Her mother shook her head. “So you want thousands of dollars in credit card debt by 25? You think you know it all. You think that everything will go to plan. Leah, you cannot spend like this and expect everything to be okay.”

“I’m a kid. Now’s the time to make mistakes. You can clean it up for me,” Leah added with arms crossed and looking at the floor. She knew what she said and knew how her mother would react.

Linda stared at her daughter whose eyes were much more shifty. She felt the fire of her mother’s gaze. “I can’t believe I raised such an entitled brat. Is makeup all that matters to you?”

“No.”

“Tomorrow, we’re returning it all, and you’re grounded until you make the same amount of money you spent,” she said from her seat at the kitchen table.

“Mom, that’ll take forever!” Leah threw up her hands.

“You should’ve thought about that before spending it all.”

“This is so unfair!” She started crying.

  “No hanging out with friends, no going out, no credit card.”

“What am I supposed to do then?”

“School and work.”

“What about prom?”

“If you can make $3,000 before then, then you can go.”

“I can’t do that in three weeks!” Tears streamed down her face.

“You should’ve thought about that too, before wasting our money.”

“I hate you!” Leah screamed.

“Good.

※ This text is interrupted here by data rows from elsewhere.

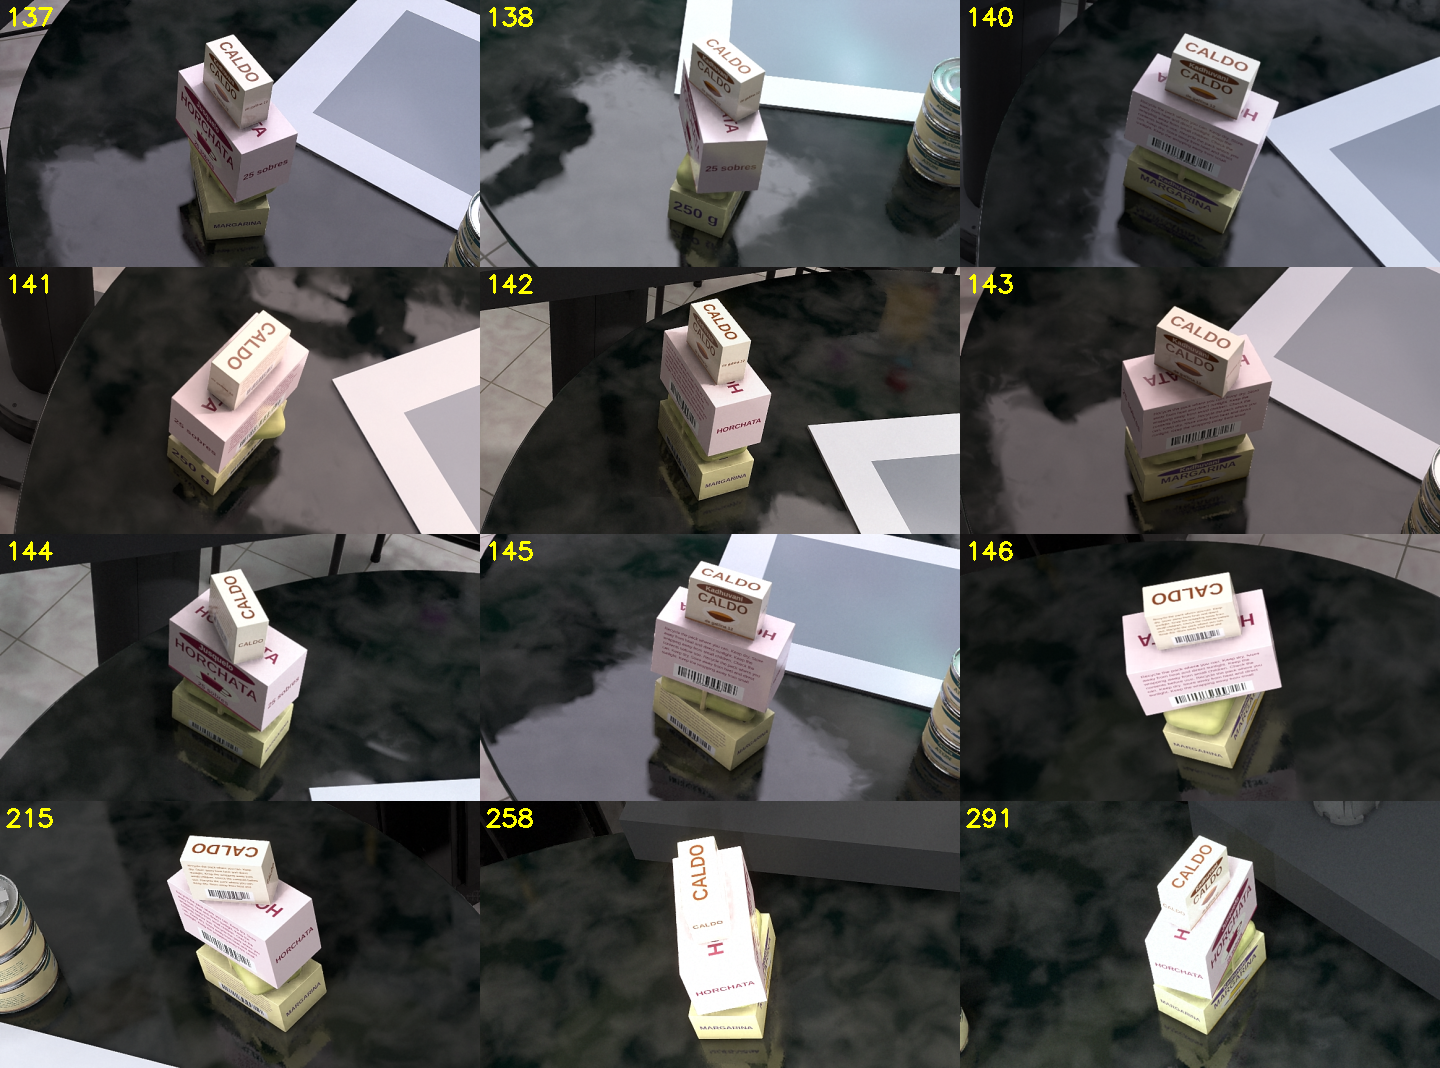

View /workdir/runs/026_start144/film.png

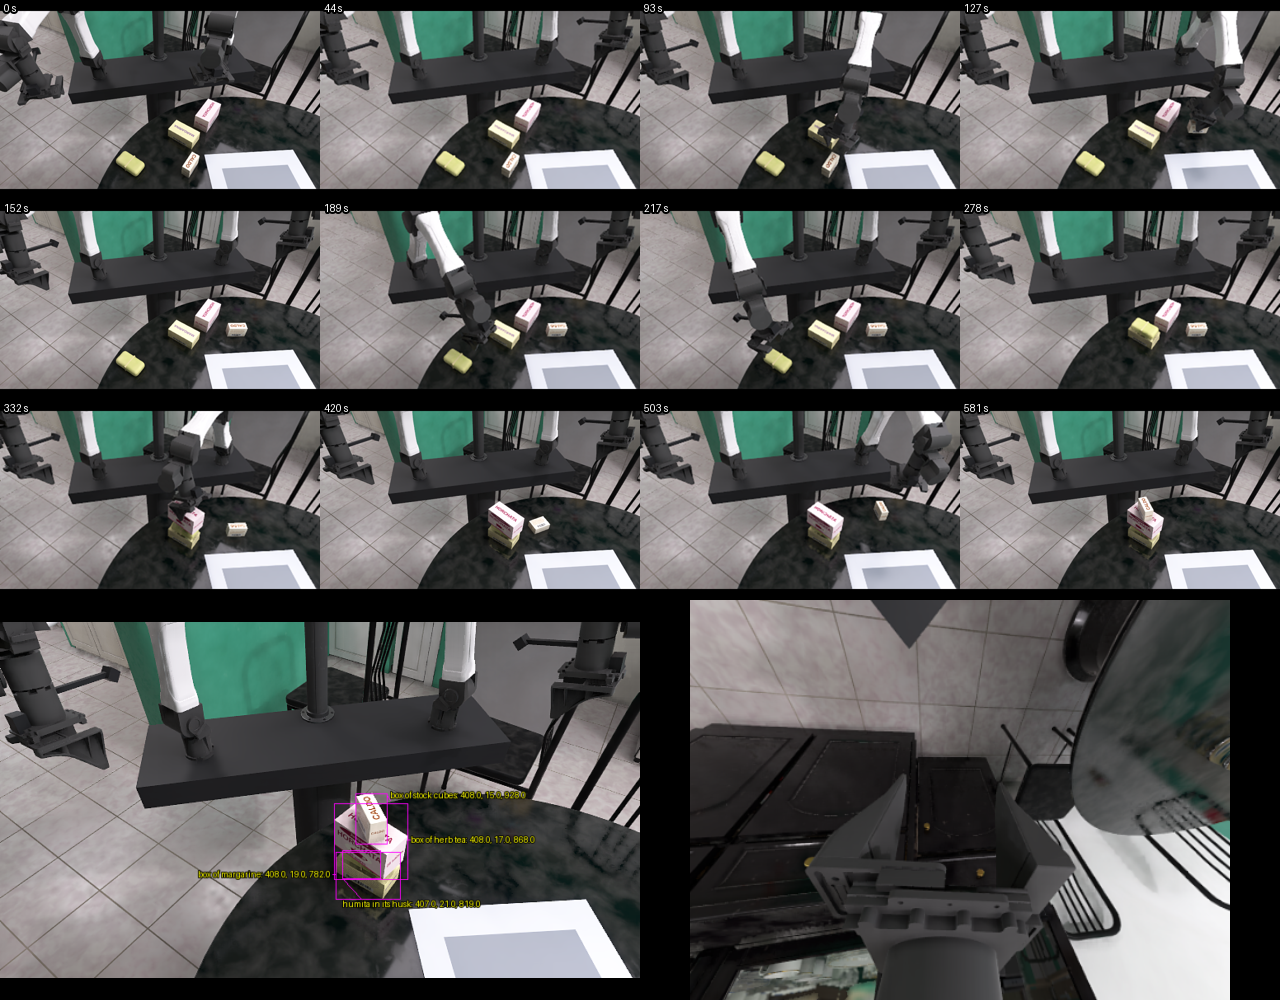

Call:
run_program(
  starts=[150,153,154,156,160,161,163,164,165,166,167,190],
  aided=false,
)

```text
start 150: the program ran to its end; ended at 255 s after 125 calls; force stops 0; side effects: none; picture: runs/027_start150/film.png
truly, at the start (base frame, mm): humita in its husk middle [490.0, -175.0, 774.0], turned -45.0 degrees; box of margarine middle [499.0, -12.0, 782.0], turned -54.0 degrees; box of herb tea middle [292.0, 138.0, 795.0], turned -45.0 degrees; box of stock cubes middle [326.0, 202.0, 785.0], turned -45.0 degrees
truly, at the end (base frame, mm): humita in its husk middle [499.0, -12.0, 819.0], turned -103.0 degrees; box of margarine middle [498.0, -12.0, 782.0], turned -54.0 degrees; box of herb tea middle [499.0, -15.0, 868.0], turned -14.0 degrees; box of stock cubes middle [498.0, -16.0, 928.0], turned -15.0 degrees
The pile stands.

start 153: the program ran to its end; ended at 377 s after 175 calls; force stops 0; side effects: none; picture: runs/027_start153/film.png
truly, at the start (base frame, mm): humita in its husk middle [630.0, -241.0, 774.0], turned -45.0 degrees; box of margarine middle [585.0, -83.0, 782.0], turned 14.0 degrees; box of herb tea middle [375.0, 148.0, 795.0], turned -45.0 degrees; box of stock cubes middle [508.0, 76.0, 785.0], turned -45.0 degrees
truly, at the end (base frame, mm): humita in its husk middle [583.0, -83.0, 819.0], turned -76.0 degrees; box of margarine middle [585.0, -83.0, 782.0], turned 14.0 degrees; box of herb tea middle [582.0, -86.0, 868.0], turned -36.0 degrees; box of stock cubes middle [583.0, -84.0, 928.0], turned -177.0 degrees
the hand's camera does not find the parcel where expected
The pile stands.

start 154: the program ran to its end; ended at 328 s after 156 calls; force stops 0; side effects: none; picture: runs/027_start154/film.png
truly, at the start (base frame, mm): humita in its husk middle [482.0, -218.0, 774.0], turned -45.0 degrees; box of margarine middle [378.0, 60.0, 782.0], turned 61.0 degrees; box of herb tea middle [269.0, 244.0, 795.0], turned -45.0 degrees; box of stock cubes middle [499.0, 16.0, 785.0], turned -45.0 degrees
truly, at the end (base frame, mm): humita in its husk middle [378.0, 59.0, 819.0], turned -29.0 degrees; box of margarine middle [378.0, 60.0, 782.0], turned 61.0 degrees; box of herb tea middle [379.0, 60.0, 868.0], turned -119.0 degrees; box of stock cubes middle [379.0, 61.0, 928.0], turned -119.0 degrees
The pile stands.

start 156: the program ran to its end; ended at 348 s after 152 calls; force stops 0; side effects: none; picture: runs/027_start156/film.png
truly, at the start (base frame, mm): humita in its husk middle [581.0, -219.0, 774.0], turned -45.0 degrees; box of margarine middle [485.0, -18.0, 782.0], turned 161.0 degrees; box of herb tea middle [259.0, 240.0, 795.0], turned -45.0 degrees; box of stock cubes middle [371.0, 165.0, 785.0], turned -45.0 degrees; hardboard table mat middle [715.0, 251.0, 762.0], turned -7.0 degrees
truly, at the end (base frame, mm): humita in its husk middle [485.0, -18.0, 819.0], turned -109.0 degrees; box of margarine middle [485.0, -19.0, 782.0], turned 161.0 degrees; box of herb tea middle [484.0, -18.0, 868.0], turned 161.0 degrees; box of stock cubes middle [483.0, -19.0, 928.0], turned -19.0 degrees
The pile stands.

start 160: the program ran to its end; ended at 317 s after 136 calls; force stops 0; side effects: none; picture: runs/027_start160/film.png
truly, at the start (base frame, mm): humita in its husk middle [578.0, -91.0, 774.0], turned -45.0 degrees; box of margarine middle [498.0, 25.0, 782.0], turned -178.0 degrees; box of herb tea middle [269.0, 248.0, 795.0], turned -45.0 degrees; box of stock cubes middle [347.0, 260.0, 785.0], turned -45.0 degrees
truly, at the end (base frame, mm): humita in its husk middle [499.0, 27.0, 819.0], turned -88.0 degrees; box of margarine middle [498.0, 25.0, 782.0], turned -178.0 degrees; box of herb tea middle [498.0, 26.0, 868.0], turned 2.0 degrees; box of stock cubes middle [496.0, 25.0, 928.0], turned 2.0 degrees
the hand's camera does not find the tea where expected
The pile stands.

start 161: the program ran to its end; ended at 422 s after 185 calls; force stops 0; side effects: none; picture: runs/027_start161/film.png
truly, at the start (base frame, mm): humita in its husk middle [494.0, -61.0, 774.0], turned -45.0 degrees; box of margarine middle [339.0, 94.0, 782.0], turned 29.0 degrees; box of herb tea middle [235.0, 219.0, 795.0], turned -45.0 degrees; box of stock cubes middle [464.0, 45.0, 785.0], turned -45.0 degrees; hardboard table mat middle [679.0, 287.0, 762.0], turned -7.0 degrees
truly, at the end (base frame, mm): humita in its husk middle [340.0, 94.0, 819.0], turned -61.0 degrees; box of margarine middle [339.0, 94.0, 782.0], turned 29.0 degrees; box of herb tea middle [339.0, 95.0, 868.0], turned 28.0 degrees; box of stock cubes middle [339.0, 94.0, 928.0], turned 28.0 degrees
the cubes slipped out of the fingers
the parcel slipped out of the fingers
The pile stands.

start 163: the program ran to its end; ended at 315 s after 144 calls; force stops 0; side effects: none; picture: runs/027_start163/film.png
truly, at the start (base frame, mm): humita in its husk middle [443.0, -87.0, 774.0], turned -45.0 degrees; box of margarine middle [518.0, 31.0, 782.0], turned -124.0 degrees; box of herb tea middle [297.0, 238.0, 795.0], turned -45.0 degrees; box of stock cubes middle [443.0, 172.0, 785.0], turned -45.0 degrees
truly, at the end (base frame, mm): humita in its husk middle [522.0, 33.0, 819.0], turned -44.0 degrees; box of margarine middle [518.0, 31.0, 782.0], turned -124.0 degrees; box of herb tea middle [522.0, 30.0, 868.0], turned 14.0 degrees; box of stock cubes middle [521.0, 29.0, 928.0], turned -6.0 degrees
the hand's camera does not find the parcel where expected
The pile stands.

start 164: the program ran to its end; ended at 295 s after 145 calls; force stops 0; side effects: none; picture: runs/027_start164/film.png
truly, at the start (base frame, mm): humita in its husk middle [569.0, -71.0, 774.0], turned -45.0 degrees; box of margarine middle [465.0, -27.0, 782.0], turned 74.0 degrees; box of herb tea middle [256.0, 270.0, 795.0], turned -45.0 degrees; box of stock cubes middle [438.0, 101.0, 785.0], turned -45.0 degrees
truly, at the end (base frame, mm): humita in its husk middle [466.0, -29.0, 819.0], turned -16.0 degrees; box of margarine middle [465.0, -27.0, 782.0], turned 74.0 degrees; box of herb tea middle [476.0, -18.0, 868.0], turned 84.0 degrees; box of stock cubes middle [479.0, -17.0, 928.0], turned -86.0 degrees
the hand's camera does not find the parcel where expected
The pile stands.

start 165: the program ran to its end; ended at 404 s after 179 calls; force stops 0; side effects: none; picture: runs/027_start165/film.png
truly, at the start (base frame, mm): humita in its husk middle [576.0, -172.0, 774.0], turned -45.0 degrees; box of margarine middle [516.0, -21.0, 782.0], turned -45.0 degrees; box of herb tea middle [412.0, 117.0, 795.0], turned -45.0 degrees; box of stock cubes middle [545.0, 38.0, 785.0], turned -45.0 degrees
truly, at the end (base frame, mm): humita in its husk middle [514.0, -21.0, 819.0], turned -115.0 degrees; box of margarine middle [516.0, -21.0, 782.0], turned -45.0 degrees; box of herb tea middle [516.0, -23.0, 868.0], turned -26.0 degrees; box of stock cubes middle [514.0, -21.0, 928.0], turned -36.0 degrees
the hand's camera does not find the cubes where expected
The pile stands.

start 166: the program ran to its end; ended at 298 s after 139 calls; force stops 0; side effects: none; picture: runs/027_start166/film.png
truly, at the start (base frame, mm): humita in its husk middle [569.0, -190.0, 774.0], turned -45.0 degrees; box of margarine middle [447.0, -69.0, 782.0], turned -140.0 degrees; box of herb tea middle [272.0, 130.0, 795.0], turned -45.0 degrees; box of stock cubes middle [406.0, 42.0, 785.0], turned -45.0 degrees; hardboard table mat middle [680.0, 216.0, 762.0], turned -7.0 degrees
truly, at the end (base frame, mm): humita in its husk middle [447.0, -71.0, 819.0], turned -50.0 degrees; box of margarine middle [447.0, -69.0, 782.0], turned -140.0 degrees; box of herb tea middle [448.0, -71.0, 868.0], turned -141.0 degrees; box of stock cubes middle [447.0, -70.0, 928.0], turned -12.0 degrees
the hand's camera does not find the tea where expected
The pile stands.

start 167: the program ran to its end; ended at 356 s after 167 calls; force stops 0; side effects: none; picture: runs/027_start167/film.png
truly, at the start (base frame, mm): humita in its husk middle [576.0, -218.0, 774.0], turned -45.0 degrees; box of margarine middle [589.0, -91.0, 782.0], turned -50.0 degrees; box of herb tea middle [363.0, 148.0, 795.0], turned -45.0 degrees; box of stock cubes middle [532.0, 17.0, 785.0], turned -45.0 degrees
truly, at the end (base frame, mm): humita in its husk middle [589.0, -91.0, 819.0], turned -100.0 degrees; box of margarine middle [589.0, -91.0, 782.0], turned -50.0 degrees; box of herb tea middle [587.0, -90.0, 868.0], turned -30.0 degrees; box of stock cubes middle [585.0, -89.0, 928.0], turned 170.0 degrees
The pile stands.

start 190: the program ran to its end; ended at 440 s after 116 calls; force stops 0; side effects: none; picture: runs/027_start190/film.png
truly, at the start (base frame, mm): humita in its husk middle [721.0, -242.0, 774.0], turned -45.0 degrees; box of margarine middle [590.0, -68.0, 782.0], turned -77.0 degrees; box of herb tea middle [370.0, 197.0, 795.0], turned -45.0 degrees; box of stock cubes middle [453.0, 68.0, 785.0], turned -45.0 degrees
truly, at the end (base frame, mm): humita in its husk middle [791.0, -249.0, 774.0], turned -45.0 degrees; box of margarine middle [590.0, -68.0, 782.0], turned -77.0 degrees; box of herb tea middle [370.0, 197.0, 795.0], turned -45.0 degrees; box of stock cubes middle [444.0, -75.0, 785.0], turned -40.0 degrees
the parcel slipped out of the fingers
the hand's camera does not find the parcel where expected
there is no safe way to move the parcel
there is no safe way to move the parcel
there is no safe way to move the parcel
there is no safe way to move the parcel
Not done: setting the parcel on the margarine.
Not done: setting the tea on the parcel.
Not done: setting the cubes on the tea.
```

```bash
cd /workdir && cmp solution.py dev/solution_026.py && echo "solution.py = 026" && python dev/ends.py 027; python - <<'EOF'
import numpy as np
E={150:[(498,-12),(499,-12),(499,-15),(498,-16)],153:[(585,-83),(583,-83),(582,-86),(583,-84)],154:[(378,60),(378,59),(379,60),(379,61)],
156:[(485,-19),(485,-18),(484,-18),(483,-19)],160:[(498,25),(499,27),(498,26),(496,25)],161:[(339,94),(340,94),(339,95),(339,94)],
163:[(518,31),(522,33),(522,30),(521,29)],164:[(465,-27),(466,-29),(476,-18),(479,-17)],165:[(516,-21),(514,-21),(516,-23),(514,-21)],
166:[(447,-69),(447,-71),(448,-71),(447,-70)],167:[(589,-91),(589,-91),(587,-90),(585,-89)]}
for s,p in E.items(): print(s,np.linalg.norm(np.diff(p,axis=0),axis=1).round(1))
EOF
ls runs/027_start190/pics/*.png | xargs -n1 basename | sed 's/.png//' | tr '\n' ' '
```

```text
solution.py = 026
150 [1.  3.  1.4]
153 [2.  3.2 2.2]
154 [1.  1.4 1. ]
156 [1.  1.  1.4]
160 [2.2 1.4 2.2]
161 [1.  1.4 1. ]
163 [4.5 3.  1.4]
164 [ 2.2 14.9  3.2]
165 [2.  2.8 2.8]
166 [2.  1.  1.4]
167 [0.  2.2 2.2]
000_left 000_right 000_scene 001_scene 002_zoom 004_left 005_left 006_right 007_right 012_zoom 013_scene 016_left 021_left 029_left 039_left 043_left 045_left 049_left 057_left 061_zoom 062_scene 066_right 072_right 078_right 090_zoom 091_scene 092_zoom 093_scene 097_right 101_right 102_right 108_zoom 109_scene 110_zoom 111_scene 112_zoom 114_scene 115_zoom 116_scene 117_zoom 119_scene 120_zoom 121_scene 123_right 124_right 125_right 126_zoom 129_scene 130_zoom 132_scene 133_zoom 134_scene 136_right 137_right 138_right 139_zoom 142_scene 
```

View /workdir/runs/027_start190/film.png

Maybe that’ll inspire you to do better.”

Leah stomped upstairs and slammed her bedroom door behind her. Fueled by rage, she ripped open all the makeup she bought. She threw powders on the floor, creating puffs of smoke. With a few choice words and the most scarlet of lipsticks, she wrote a message for her mother on the mirror. She threw mascara on the wall, leaving black flecks and streaks around her furniture.

In addition to paying back her parents what she bought, she had to finance and complete the clean up for her room. While her friends danced at prom, she painted walls. When they went off to their senior trip, she worked alongside her grandmother at the family bakery. Helen was grateful for the help, the chance to relax. Linda could’ve yelled at Leah all she wanted. However, it wasn’t until her daughter saw her 80-year-old grandmother running a full-time business, that she learned to be smart with money. Her grandmother would die working. Not because she wanted to. She needed to.

Was it better to save for retirement or to keep creating? Developing the next business idea, riding the rollercoaster of the economy. Helen was exhausted. Her joints swelled. Her back hurt. Her diet suffered. Her doctor wasn’t happy, but she worked hard for all that suffering. While her friends passed away, she finished 10-hour work days. After her husband died, she worked even harder. She didn’t know how not to work. That was her purpose.

Leah admired yet pitied her grandmother. She wanted to work hard but not forever. She wanted to wear makeup and enjoy time with friends. Smelling like cake and washing her hands twenty times everyday was not her life’s dream. She wanted more adventures and journeys. She would not be confined to the walls of this bakery, no matter how much her grandmother wanted to pass down the business.

Maybe her mother was right. Helen learned her lesson in the 70s and didn’t get to see it pay off until now.